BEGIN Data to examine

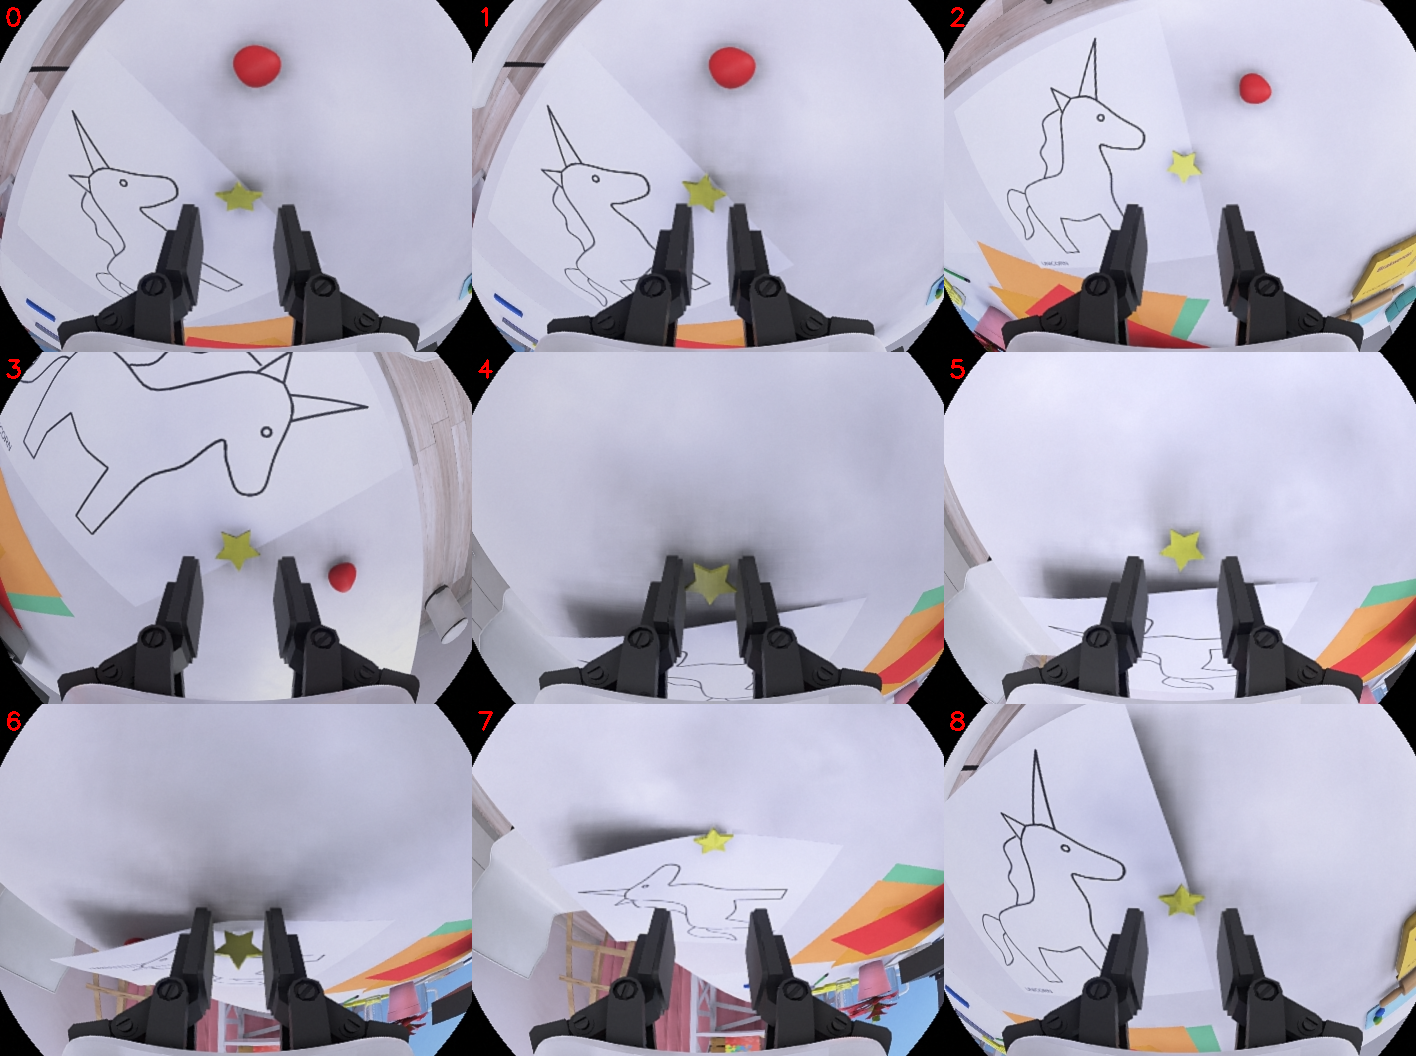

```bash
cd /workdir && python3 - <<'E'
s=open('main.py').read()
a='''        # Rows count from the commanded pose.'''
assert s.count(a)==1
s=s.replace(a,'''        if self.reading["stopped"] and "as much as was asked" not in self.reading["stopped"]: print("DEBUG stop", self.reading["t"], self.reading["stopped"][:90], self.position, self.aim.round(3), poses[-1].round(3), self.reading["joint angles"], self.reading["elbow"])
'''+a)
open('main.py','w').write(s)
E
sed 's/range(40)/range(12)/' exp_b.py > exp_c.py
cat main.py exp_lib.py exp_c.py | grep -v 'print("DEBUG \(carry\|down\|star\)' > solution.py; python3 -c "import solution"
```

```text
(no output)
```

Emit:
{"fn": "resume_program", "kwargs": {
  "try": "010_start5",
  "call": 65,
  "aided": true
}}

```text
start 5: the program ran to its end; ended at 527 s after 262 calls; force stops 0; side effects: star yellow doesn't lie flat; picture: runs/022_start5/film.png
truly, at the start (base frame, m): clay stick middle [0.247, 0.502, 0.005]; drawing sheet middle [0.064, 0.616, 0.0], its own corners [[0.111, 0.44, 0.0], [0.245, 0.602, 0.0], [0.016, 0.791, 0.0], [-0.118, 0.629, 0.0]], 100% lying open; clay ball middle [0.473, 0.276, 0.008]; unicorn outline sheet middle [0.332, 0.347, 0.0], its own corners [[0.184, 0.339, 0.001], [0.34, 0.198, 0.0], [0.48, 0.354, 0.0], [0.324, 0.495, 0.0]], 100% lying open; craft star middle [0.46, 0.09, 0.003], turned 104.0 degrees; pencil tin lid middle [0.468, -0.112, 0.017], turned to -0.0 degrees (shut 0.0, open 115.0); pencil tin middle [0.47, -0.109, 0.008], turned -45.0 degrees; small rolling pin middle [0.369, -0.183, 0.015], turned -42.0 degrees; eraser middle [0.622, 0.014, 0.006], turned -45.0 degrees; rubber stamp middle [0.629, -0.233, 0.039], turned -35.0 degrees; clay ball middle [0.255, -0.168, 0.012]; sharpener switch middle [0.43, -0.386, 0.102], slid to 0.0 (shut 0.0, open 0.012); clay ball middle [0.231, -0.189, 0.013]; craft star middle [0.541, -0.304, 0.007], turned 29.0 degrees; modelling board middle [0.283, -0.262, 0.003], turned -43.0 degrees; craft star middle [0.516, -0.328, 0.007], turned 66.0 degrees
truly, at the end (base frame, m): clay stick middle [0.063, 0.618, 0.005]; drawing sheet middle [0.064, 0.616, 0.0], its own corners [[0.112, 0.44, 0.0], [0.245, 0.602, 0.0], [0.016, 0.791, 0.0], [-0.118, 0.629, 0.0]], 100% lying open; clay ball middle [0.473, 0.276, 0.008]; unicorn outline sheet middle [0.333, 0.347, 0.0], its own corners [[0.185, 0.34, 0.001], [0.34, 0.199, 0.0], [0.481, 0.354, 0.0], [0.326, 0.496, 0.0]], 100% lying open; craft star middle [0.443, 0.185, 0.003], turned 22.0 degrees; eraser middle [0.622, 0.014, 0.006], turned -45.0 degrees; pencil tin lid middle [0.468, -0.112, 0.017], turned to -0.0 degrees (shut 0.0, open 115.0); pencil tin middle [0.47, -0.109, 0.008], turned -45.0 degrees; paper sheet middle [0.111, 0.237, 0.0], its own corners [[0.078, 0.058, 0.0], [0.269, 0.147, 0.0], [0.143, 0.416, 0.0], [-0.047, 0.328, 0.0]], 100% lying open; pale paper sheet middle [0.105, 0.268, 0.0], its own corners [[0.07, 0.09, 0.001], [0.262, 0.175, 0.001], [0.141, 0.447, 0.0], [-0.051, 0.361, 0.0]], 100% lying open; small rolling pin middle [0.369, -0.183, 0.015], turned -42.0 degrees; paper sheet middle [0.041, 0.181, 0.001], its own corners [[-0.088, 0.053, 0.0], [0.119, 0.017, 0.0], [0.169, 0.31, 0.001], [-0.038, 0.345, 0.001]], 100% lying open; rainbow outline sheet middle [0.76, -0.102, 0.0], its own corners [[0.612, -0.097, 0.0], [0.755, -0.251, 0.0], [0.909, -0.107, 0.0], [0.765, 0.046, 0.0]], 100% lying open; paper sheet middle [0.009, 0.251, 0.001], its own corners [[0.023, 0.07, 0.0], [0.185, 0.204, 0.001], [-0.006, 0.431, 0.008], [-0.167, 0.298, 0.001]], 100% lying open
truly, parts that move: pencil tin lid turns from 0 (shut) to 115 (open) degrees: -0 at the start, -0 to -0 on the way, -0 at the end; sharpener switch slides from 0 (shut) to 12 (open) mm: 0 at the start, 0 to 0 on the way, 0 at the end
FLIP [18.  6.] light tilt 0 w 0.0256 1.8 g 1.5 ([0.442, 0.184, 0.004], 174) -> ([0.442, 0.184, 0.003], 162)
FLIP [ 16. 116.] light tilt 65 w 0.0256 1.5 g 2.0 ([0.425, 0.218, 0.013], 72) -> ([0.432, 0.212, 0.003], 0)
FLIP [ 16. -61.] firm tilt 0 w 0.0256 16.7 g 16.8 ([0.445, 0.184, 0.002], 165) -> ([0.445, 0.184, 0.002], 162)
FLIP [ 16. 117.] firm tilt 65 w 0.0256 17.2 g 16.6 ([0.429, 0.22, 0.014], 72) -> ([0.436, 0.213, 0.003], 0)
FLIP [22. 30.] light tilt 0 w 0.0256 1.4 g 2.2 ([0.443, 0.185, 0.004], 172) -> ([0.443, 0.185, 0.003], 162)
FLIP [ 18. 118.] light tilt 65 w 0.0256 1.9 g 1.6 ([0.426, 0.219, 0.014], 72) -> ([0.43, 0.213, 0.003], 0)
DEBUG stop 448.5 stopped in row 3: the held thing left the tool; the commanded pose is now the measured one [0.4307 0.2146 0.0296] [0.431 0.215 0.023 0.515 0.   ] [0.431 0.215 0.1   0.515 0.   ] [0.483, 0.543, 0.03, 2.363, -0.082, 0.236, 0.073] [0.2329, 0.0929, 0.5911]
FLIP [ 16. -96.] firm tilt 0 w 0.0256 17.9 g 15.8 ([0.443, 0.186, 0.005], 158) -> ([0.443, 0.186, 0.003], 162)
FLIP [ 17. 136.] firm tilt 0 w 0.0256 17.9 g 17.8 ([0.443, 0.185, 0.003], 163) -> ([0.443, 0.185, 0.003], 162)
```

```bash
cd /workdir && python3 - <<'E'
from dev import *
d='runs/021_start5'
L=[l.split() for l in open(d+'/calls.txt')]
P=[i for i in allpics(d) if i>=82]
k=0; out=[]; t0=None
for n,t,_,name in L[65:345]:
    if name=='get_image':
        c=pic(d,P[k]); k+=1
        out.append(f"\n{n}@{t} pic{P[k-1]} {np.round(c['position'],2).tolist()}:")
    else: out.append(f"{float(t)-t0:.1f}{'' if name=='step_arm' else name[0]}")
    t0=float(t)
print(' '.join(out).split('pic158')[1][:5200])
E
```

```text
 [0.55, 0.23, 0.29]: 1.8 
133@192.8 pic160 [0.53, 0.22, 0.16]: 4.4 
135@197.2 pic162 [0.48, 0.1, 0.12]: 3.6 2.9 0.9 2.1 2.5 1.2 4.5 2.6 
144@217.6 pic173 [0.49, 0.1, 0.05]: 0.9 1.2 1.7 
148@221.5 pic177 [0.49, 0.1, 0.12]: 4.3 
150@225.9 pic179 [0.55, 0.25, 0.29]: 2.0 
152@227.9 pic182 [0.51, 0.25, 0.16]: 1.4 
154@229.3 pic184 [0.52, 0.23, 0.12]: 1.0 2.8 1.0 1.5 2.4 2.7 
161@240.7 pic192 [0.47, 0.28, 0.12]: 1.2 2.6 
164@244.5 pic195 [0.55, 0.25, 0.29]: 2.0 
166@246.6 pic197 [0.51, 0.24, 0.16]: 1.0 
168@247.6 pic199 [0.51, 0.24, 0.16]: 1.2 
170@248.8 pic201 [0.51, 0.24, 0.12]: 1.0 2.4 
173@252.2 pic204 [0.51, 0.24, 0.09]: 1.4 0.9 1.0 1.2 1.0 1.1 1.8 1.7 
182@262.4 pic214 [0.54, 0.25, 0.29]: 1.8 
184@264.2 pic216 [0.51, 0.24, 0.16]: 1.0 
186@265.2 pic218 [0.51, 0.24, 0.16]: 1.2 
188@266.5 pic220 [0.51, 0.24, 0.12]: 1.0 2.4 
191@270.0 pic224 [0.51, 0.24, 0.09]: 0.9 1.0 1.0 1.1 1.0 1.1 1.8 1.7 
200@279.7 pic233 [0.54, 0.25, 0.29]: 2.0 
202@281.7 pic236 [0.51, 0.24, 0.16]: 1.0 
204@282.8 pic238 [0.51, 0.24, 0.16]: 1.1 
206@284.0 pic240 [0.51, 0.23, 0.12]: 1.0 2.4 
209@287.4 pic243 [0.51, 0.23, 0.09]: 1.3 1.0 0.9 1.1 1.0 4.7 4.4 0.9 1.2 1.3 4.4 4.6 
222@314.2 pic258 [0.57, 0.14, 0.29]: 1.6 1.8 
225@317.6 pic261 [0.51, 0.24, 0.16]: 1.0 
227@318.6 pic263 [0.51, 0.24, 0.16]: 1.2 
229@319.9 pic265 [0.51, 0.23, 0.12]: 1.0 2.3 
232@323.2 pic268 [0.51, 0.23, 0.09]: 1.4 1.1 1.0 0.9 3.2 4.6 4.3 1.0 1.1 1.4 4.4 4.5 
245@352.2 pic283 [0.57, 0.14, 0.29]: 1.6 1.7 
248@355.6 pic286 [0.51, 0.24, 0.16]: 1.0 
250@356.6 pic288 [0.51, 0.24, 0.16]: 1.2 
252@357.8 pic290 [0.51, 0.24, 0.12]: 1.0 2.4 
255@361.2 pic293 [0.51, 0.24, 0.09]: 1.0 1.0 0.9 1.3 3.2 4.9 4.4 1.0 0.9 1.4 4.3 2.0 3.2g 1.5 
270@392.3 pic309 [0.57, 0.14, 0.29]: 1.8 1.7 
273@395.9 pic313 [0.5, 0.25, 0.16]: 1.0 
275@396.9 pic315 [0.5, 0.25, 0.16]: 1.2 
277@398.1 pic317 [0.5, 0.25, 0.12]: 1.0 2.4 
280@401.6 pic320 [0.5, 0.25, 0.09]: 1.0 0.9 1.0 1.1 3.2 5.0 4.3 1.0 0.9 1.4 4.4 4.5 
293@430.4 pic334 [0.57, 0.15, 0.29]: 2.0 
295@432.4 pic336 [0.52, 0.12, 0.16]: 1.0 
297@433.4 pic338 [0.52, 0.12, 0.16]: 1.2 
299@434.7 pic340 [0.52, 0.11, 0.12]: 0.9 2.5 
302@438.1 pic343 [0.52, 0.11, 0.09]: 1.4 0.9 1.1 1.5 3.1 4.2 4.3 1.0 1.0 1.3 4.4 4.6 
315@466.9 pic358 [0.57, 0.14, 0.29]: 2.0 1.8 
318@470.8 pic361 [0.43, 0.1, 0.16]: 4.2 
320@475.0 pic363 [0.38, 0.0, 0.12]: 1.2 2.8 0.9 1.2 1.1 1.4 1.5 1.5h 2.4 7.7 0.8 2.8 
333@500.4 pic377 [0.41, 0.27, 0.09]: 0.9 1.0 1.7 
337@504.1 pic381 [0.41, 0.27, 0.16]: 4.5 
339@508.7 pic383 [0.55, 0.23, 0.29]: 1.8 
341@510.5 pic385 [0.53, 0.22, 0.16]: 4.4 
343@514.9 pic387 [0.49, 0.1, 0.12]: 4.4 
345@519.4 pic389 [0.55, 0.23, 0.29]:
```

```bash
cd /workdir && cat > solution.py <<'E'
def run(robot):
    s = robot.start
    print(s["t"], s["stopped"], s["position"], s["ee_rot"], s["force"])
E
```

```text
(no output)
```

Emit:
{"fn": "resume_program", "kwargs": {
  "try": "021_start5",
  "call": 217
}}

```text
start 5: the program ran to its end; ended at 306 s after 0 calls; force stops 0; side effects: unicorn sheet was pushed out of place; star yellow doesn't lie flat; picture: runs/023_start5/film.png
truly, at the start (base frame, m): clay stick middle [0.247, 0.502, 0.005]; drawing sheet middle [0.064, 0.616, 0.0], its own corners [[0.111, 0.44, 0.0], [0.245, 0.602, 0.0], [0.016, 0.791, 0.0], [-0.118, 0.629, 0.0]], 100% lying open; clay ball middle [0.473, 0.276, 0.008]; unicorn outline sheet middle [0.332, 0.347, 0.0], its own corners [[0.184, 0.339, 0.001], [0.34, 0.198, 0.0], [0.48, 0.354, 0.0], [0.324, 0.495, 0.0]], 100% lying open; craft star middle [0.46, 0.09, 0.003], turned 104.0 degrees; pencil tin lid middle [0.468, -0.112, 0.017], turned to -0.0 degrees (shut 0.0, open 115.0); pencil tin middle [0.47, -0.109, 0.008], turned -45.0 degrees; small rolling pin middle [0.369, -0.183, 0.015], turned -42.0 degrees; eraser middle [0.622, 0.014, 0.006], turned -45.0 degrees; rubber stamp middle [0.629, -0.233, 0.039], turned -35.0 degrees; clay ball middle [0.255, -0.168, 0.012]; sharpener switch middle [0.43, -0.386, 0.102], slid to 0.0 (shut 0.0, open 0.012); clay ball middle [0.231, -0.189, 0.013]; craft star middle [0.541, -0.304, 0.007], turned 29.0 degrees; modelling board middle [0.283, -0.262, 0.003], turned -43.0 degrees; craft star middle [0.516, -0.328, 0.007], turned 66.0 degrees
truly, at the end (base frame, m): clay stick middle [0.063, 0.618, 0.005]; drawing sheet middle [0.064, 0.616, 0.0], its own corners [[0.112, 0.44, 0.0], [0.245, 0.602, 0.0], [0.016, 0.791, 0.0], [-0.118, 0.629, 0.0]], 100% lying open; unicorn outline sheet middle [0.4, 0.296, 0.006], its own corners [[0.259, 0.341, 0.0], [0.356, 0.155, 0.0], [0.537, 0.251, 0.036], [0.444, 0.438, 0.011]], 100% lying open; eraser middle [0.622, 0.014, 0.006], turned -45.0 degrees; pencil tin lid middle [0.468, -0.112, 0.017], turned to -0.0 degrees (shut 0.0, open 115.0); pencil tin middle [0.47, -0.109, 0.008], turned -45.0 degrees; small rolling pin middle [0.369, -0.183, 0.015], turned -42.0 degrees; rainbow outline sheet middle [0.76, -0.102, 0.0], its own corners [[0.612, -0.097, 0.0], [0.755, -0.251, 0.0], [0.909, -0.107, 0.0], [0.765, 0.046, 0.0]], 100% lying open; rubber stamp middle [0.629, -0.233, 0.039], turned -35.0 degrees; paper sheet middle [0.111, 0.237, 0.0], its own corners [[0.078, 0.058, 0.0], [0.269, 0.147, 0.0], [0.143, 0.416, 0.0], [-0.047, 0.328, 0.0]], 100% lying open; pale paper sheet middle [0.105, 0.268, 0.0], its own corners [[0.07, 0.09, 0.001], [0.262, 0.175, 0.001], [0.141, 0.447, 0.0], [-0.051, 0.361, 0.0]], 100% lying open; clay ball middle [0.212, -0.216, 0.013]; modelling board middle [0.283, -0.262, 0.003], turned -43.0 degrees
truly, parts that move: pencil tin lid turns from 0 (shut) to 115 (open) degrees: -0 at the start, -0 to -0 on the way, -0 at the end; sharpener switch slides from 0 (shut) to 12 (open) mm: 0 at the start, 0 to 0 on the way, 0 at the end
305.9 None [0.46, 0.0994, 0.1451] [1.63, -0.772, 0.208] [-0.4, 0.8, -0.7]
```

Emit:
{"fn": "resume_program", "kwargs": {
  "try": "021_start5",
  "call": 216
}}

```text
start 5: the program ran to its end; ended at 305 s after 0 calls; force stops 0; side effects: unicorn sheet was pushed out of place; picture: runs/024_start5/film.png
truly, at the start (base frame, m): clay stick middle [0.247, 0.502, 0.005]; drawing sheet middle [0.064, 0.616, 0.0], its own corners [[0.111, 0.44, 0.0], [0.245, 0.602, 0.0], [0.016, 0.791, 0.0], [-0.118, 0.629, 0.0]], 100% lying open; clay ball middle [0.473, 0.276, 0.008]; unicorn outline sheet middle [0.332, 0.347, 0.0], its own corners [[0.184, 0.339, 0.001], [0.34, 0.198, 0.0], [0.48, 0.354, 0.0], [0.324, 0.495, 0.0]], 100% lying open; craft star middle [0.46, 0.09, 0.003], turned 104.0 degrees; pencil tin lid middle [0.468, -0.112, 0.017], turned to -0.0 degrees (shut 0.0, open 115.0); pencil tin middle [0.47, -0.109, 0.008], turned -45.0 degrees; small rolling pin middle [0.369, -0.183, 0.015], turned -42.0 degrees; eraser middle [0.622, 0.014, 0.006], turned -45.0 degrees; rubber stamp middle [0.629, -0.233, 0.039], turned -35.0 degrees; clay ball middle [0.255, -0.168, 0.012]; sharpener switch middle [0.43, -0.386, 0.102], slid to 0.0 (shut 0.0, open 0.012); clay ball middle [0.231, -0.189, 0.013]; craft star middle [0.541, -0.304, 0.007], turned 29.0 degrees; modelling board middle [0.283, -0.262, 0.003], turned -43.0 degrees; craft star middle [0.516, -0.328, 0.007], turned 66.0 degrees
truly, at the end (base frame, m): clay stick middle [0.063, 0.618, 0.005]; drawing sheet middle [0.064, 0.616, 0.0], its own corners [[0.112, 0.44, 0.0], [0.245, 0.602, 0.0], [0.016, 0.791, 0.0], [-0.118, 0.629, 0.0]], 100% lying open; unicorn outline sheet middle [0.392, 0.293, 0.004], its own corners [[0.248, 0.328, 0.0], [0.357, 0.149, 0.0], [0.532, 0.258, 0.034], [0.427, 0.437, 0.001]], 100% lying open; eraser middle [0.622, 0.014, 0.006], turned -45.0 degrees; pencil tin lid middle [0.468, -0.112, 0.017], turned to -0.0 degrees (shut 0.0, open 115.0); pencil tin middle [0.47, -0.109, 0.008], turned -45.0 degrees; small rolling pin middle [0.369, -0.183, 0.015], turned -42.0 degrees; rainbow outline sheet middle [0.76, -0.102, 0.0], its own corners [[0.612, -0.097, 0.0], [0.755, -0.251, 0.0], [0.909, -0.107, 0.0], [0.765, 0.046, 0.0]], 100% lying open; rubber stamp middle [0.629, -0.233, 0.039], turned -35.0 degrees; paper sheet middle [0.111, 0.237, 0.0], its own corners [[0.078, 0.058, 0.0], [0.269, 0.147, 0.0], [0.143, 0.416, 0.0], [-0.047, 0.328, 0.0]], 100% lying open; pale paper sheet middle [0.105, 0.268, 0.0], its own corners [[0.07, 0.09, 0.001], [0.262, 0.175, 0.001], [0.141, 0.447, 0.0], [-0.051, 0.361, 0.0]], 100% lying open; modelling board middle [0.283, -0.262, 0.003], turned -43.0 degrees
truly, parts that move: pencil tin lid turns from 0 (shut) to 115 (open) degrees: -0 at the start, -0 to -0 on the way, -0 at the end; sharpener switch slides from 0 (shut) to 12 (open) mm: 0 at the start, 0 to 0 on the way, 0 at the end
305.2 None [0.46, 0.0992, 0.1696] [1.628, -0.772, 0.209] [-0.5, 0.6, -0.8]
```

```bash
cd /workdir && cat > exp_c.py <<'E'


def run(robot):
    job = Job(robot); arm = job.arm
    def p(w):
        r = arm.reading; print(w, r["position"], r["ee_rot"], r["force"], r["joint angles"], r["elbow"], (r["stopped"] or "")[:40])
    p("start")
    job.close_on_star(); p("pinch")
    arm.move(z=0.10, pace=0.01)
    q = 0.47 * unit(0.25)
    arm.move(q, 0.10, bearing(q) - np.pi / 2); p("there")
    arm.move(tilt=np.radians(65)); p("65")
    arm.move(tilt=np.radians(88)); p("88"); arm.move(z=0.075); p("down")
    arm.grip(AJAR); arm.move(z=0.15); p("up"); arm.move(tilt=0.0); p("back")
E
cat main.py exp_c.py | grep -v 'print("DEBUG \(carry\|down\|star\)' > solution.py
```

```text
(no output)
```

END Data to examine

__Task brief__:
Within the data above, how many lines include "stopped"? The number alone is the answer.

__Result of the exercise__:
4